Comment devient-on un employeur de choix?

Une entreprise peut devenir un employeur de choix de deux façons, soit par le charisme naturel de ses dirigeants qui, par leurs choix, leur personnalité et leur style de gestion, vont inspirer un changement, soit grâce à une stratégie corporative planifiée et structurée. Chez Couche-Tard, on retrouve un peu un mélange des deux.

Comment recrutez-vous chez Couche-Tard ?

Des entrevues de départ exhaustives nous ont permis de découvrir que 45 % des gens qui travaillent chez nous sont venus spontanément porter leur curriculum vitae dans nos magasins. La force de la bannière et notre réputation d’offrir une première chance nous aident beaucoup. De plus, un nombre important de gens postulent parce qu’ils connaissent quelqu’un qui travaille déjà chez nous.

Afin de bien gérer ce flot de candidatures spontanées, tous nos gérants reçoivent une formation initiale d’environ trois semaines sur les aspects financiers reliés à la gestion complète d’un dépanneur et sur la façon de bien gérer des employés, incluant les moyens pour analyser un curriculum vitae et pour faire des entrevues de sélection.

Comment mobiliser davantage au quotidien?

La mobilisation de nos employés passe largement par la communication. Nous voulons que nos gérants prennent le temps d’expliquer le pourquoi de nos décisions corporatives. C’est la raison pour laquelle chacun d’eux doit réunir ses employés toutes les six semaines afin de discuter, entre autres, des irritants. Le gérant doit ensuite acheminer, par écrit, au siège social les irritants soulevés par les employés et qu’il doit corriger en une semaine.

Nous nous sommes donné cette plate-forme pour être encore plus à l’écoute de nos employés. Chaque vendredi, nous acheminons également le journal de l’entreprise au gérant de chaque magasin.

Afin de mobiliser davantage par la communication, nous incitons également nos gérants à avoir une conversation significative de cinq minutes avec au moins un employé différent tous les jours. Une vraie conversation sur un sujet qui tient à cœur à l’employé : ses enfants, sa maison, sa famille, l’école, sa santé, etc.

Le but est de démontrer à la personne qu’elle est importante, et les gestionnaires ont été outillés pour y arriver. Cela suppose d’ajuster leur horaire pour s’assurer de voir aussi les gens de nuit et du week-end.

Finalement, une fois par mois, nous organisons « les petits-déjeuners avec le boss ». Chaque vice-président de division, accompagné de la directrice des ressources humaines, rencontre une douzaine de gérants durant environ deux heures (en l’absence de leur supérieur immédiat) afin d’identifier des possibilités d’amélioration.

L’engagement communautaire est aussi très mobilisateur.
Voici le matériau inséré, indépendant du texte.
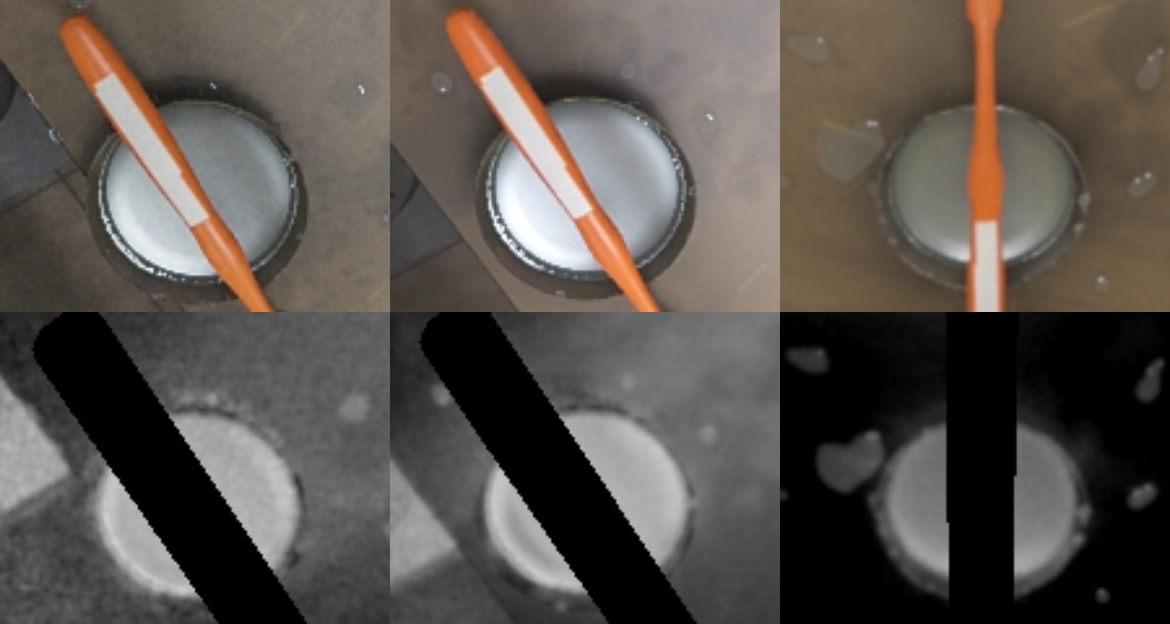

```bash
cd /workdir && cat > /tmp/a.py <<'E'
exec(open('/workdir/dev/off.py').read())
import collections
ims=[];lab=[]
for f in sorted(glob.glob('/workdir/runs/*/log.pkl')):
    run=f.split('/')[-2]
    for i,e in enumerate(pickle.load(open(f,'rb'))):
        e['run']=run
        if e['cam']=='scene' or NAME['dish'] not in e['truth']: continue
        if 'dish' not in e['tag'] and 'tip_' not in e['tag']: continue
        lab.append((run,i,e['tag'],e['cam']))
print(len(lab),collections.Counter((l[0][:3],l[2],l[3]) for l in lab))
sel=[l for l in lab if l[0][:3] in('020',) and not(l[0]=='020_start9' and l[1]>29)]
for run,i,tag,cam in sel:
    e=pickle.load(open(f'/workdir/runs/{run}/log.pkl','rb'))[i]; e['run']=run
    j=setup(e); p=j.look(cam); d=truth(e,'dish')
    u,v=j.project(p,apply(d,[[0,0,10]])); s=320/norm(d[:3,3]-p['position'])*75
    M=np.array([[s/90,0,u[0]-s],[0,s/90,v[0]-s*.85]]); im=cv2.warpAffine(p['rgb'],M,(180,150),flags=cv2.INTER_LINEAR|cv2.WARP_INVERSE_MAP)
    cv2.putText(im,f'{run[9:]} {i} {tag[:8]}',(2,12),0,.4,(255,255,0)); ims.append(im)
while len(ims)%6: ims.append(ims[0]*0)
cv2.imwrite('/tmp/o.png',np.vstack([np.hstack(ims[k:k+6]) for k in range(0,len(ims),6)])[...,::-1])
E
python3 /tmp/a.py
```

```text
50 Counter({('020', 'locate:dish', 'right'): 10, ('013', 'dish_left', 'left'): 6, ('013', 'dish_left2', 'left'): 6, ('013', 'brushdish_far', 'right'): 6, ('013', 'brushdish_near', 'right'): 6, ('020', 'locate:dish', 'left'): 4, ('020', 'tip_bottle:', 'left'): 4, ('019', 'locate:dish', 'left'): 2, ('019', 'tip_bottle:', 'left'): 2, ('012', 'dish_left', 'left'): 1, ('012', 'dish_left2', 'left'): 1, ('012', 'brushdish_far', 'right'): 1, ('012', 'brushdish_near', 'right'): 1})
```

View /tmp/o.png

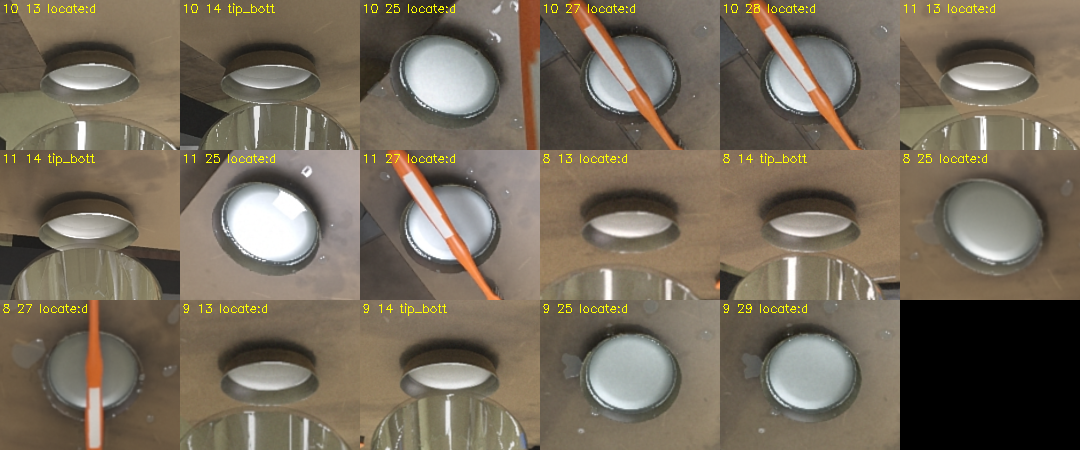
Nous amassons beaucoup d’argent annuellement pour différentes causes, sans toutefois le publiciser. Cependant, nos employés ont insisté pour être informés sur les montants et sur les organismes de chaque région qui en ont profité.

La reconnaissance est une autre façon de mobiliser nos équipes. D’ailleurs, nos gérants doivent faire cinq mentions spécifiques de reconnaissance à leurs employés, toutes les six semaines, lors de chaque réunion. Nous les encourageons à prendre des notes lorsqu’ils sont témoins d’un événement ou d’un acte qui mérite d’être souligné. Nous reconnaissons également la contribution exceptionnelle de certains employés lors de notre congrès annuel.

Qu’est-ce qui fait de Couche-Tard un employeur de choix?

Notre grand secret, c’est que nous écoutons véritablement nos employés. Nous avons mis en place d’innombrables changements à la suite des suggestions des employés : poste à temps plein dédié à l’économie d’énergie, horaires d’été, vendredis « jeans », privilèges pour nos employés auprès des cinquante partenaires de choix de Couche-Tard…

Un autre exemple d’écoute est dans le choix des uniformes. Durant quatre heures, nous avons présenté à une quinzaine d’employés différents styles de vêtements et de couleurs afin qu’ils décident de l’uniforme officiel des cinq prochaines années.

Chaque dépanneur dispose d’un babillard destiné à être un centre de communication où sont affichés, tous les vendredis, les postes disponibles (autant localement qu’à l’international). Nous y avons également ajouté le nom et le numéro de téléphone cellulaire du coordonnateur (le patron des gérants) pour nous assurer que les employés sont à l’aise de partager toute information qu’ils jugent pertinente.

Une analyse de notre taux de roulement du personnel nous a démontré que 10 % de nos employés nous quittent parce qu’ils déménagent ou changent d’école. Puisque nous avons des magasins presque partout, nous avons donc mis sur pied une politique officielle favorisant le transfert interne pour offrir des possibilités de carrière accrues.

Toujours sur le thème de l’écoute, tout nouvel employé qui débute chez nous est systématiquement contacté durant sa première semaine par le coordonnateur (le patron du gérant) pour s’assurer que son intégration et sa formation se sont déroulées selon les standards de l’entreprise et pour répondre à ses questions.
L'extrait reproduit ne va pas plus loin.